I also listen to a number of liberal talk shows. Over the last few years, I have never heard anything similar on the liberal shows. Never. Not about the Military Commissions Act..., not about the Roberts, Alito or Gonzales nominations, not about ending the immoral and criminal occupation of Iraq -- and not about preventing an attack on Iran.

Not on any of these issues. Never.


Updated with links to free WorkingForChange comics, instead of Salon's.

Thursday, July 05, 2007

Sheer Testicular Fortitude

Via A Tiny Revolution, interesting post about the "exploit" being used by Bush & Co.: L33T Justice*:
The exploit is shame.

Our representatives -- and to a great degree we as a culture -- are completely buffaloed by shamelessness. You reveal a man's corrupt, or lying, or incompetent, and what does he do? He resigns. He attempts to escape attention, often to aid in his escape of legal pursuit. Public shame has up to now been the silver bullet of American political life. But people who are willing to just do the wrong thing and wait you out, to be publicly guilty ... dammmnnnn.

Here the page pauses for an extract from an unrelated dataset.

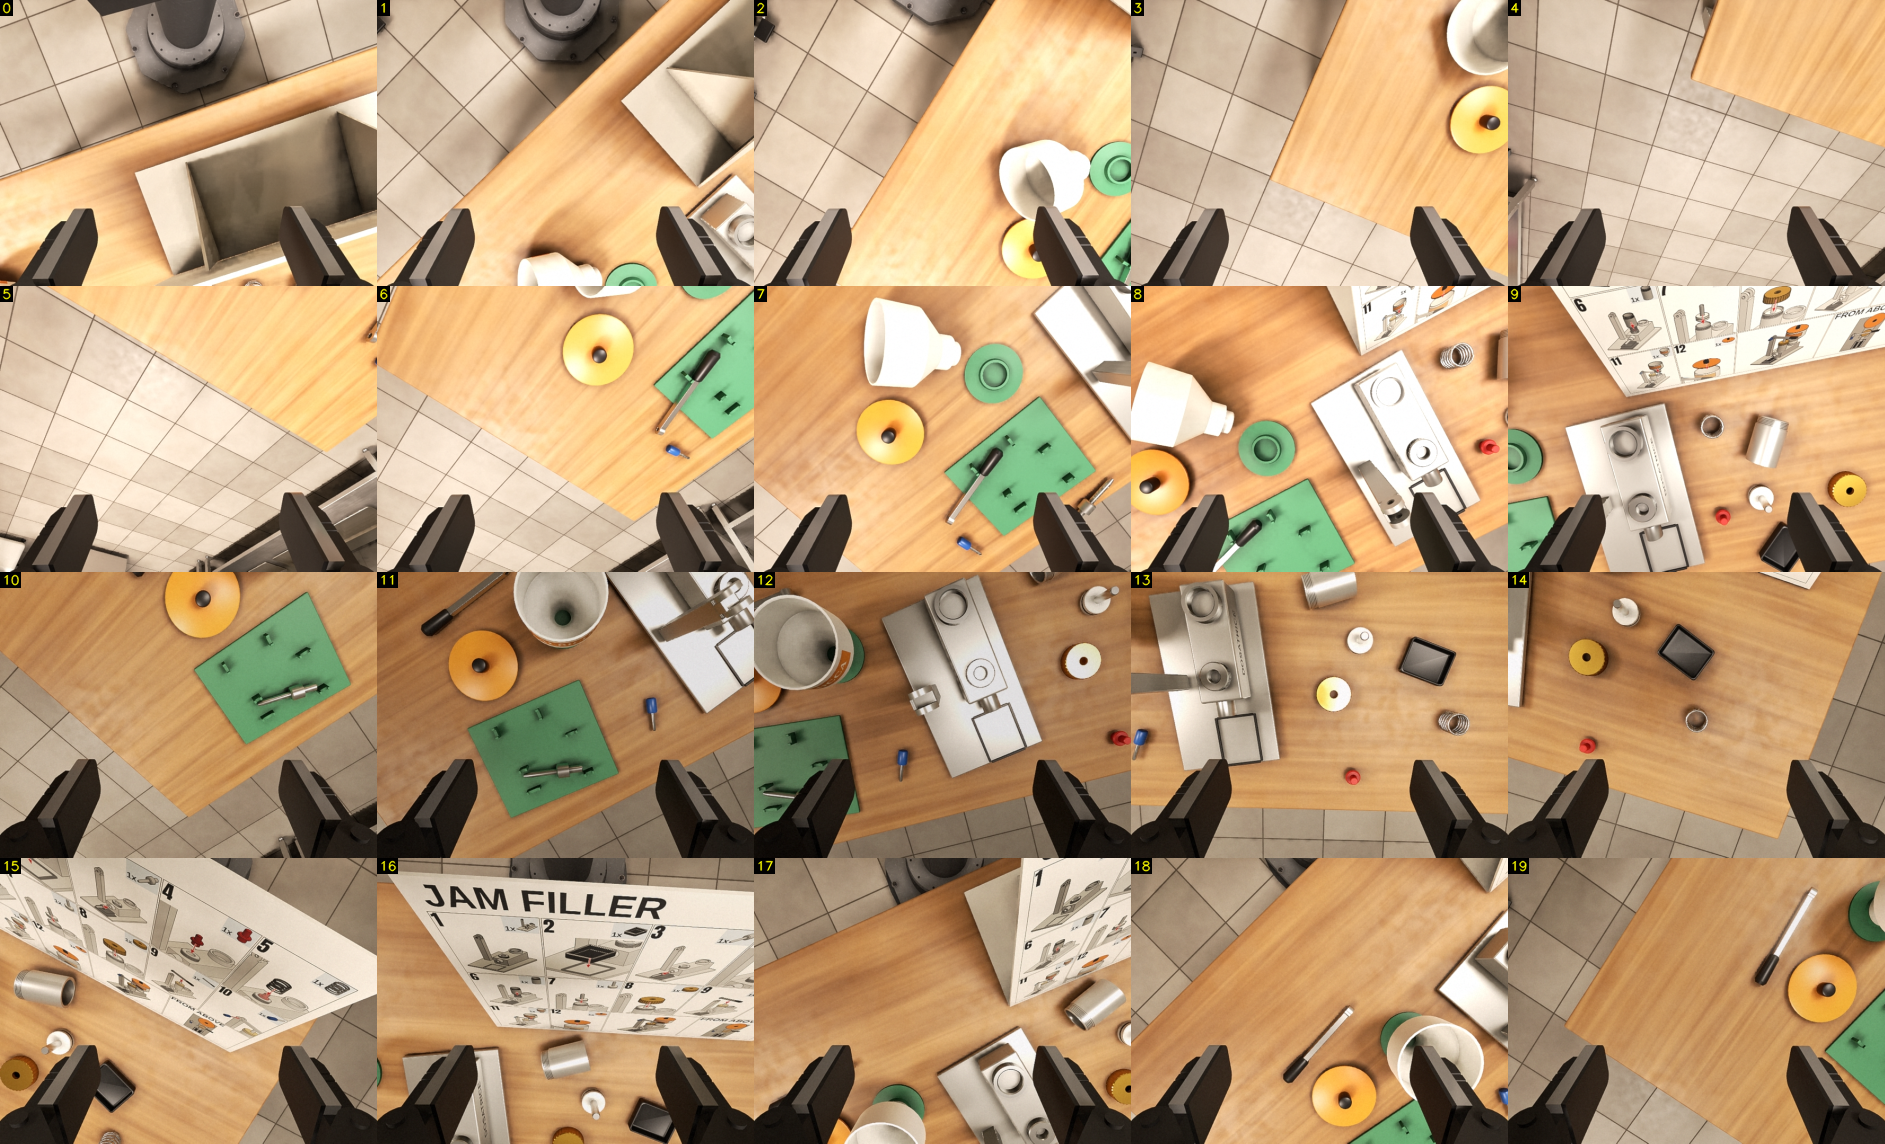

We are faced with utterly shameless men. Cheney and the rest are looking our representatives right in the eye and saying "You don't have the balls to take down a government. You don't have the sheer testicular fortitude to call us lying sonuvabitches when we lie, to stop us from kicking the rule of law and the Constitution in the ass. You just don't. What's beyond that abyss -- what that would do to our government and our identity as a nation -- terrifies you too much. So get the fuck out of our way."


* If necessary, see Wikipedia for definition of "l33t".

Tuesday, July 03, 2007

Libby's Commutation

As they say, President Bush's commutation of Libby's sentence wasn't unexpected, but that doesn't make it any less heinous.

Here's some good info from Josh Marshall to keep in mind while enduring the media's "coverage" (emphasis added):

what you will hear universally today from the right -- namely, that just as Scooter Libby was charged with perjury and not the underlying crime of burning an American spy, the deeper underlying offense, the lie about uranium from Africa, didn't even exist -- that at the end of the day it was revealed that Wilson's claims, which started the whole train down the tracks, were discredited as lies.

You'll even hear softer versions of this claim from mainstream media outlets not normally considered part of the rump of American conservatism.

There aren't many subjects on which I claim expertise. But this is one of them...

And with that knowledge, I have to say that the claim that Wilson's charges have been discredited, disproved or even meaningfully challenged are simply false. What he said on day one is all true. It's really as simple as that.

...From day one this story has been about official lies -- corrupt power buttressed by fraud. Along the way it became a story about the president's hireling commentators who lost their honor by becoming part of the fraud. What Wilson said was true. His attackers are all parties to the same lie. Don't forget that.